· Città del Vaticano ·

L’altra copertina

Due orecchie, una bocca

 Due orecchie, una bocca  ODS-003
01 ottobre 2022

«Mamma… io parlo ma tu non mi ascolti!» è la frase che mi ha riferito in confessione una donna, raccontandomi il disagio della figlia che la incolpava — e lei se ne pentiva — di viaggiare sui suoi pensieri invece di porre attenzione alle parole o meglio alla vita della figlia adolescente.

Mamma non mi ascolti! Questo grido è anche però una fotografia dei nostri tempi. Con il cellulare in mano pretendiamo di seguire una conversazione ed intervenire per rispondere alle sollecitazioni dell’altro. Il vero ascolto è quello di chi è capace di non fare dentro di sé, mentre l’altro parla, un discorso parallelo che diventa l’oggetto della nostra attenzione.

La Bibbia dice che Dio ha creato l’uomo con due orecchie ed una bocca per ricordargli che l’ascoltare è molto più importante del parlare. Per questo ogni giorno il pio israelita inizia la sua giornata ripetendo il comando del Signore: Shemà Israel… cioè ascolta Israele!» ...ascolta... due orecchie una bocca.

Mi viene in mente la meraviglia dei miei parrocchiani, quando molti anni fa, la notte di Natale, entrati in chiesa hanno visto attaccati sui muri, sulle colonne, sul soffitto, tanti fogli di diverse grandezze che dicevano «attenzione… attenzione... attenzione...» e guardando l’altare, al suo fianco hanno visto un cassonetto con sopra una lastra di plexiglas mantenuta da fili invisibili di nailon che sorreggeva un bambinello. Pochi giorni prima le cronache dei giornali avevano tuonato per stigmatizzare il ritrovamento in un cassonetto di un bimbo. Ricordo l’effetto dirompente nei volti dei fedeli… forte l’immagine, terribile l’accaduto, ma a ben considerare anche il Signore aveva fatto questo… lui si è immerso nella nostra sporcizia e da lì ci ha tirato fuori con la sua risurrezione... Attenzione!… per quello che è avvenuto… gioisci per il dono che ti è stato fatto… Ma non fermarti!

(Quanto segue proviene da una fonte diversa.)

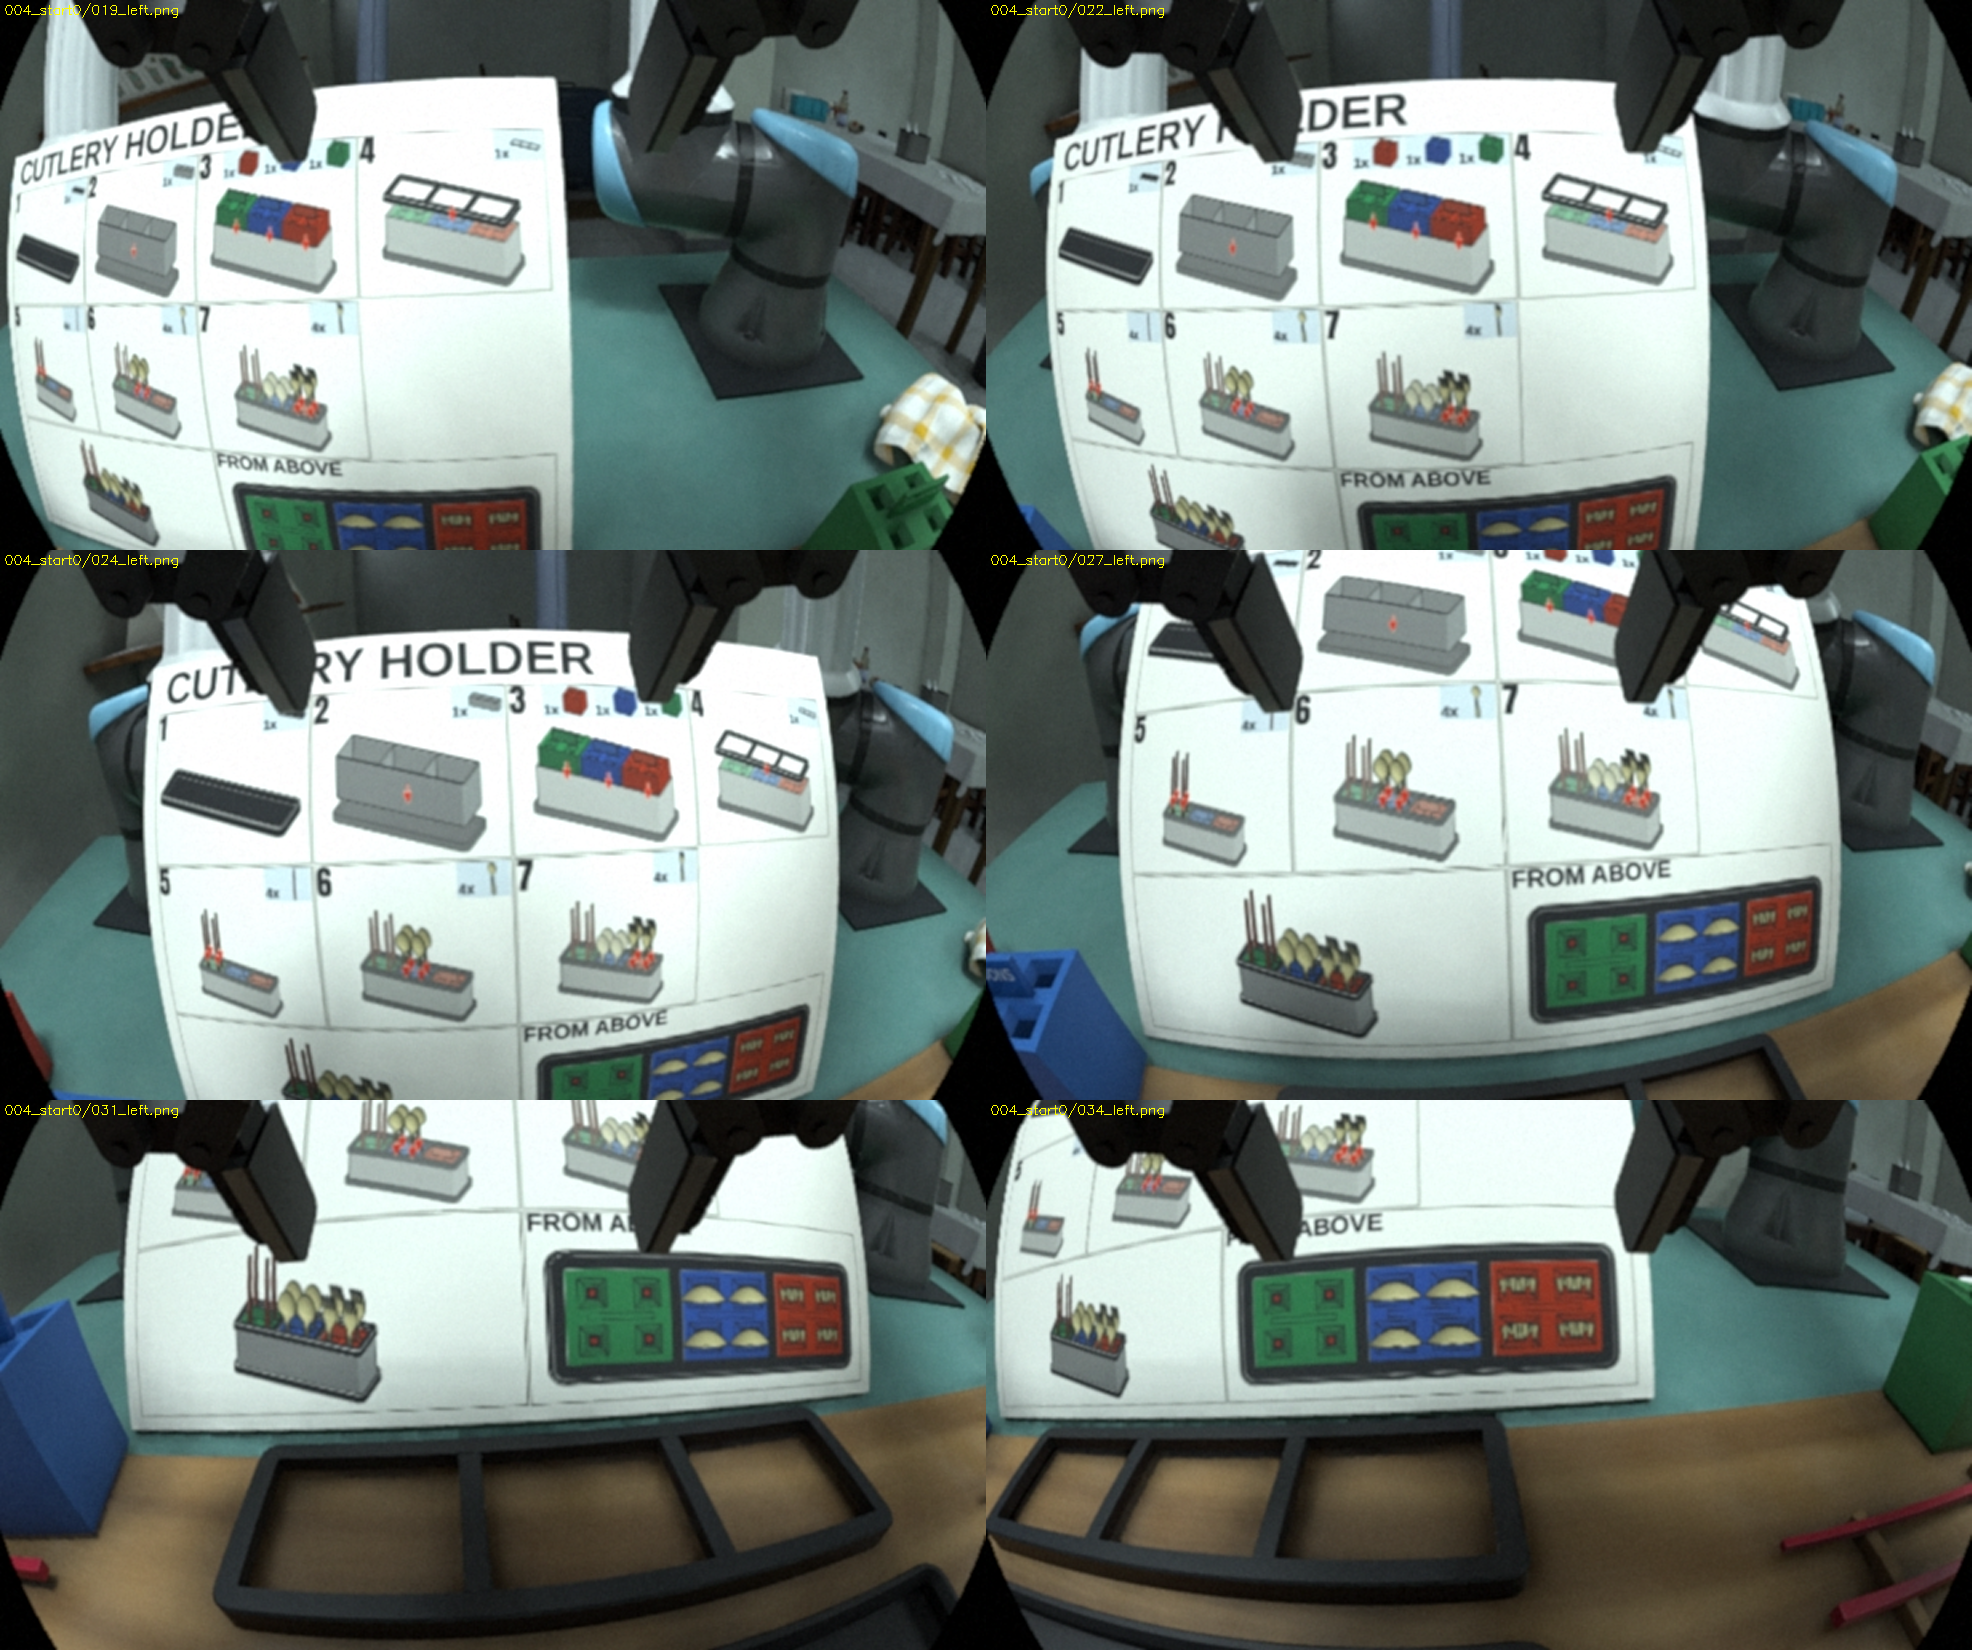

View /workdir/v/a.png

L’ascolto con le orecchie è vero se ti porta ad avere l’ascolto con il cuore… Ricorda quello che ha fatto Dio… ascoltò il grido del suo popolo e se ne prese cura. E le mani, il corpo, si muovono verso il servizio.

Conservo ancora il grido di dolore racchiuso in queste parole ricevute per posta:

…Non voglio molto; vorrei avere la possibilità di avere almeno il latte per mio figlio che è il più piccolo. Rinuncia a tanto col sorriso e non fa altro che dirmi grazie per il niente che gli posso dare. Io non so…

E l’altra:

…io non riesco e sto male a vivere per strada, non sono abituato a queste situazioni che mai nella mia vita mi sarei sognato di affrontare, sto vivendo un disagio fisico, mentale, che mi fa paura…

Emozionante poi l’incontro con queste persone, averle potute guardare negli occhi, averle toccate con una stretta di mano e con un sorriso dire: «Io ci sono». Il servizio guarda sempre il volto del fratello, tocca la sua carne, sente la sua prossimità fino al punto di soffrirla e cerca la promozione del fratello… è lo schema della vita del discepolo. È il vero ascolto. Simile a quello del pastore abruzzese, incontrato sui monti della Laga — quando ai giovani della parrocchia si faceva apprezzare la bellezza della natura —. Alla domanda su come sarebbe stato il tempo del giorno dopo, alzando lo sguardo, annusando l’aria diceva: «domani piove!». Sensibilità affinata dall’esercizio. Per noi anche con l’aiuto di colui che imparò l’obbedienza dalle cose che patì, e reso perfetto, divenne causa di salvezza eterna.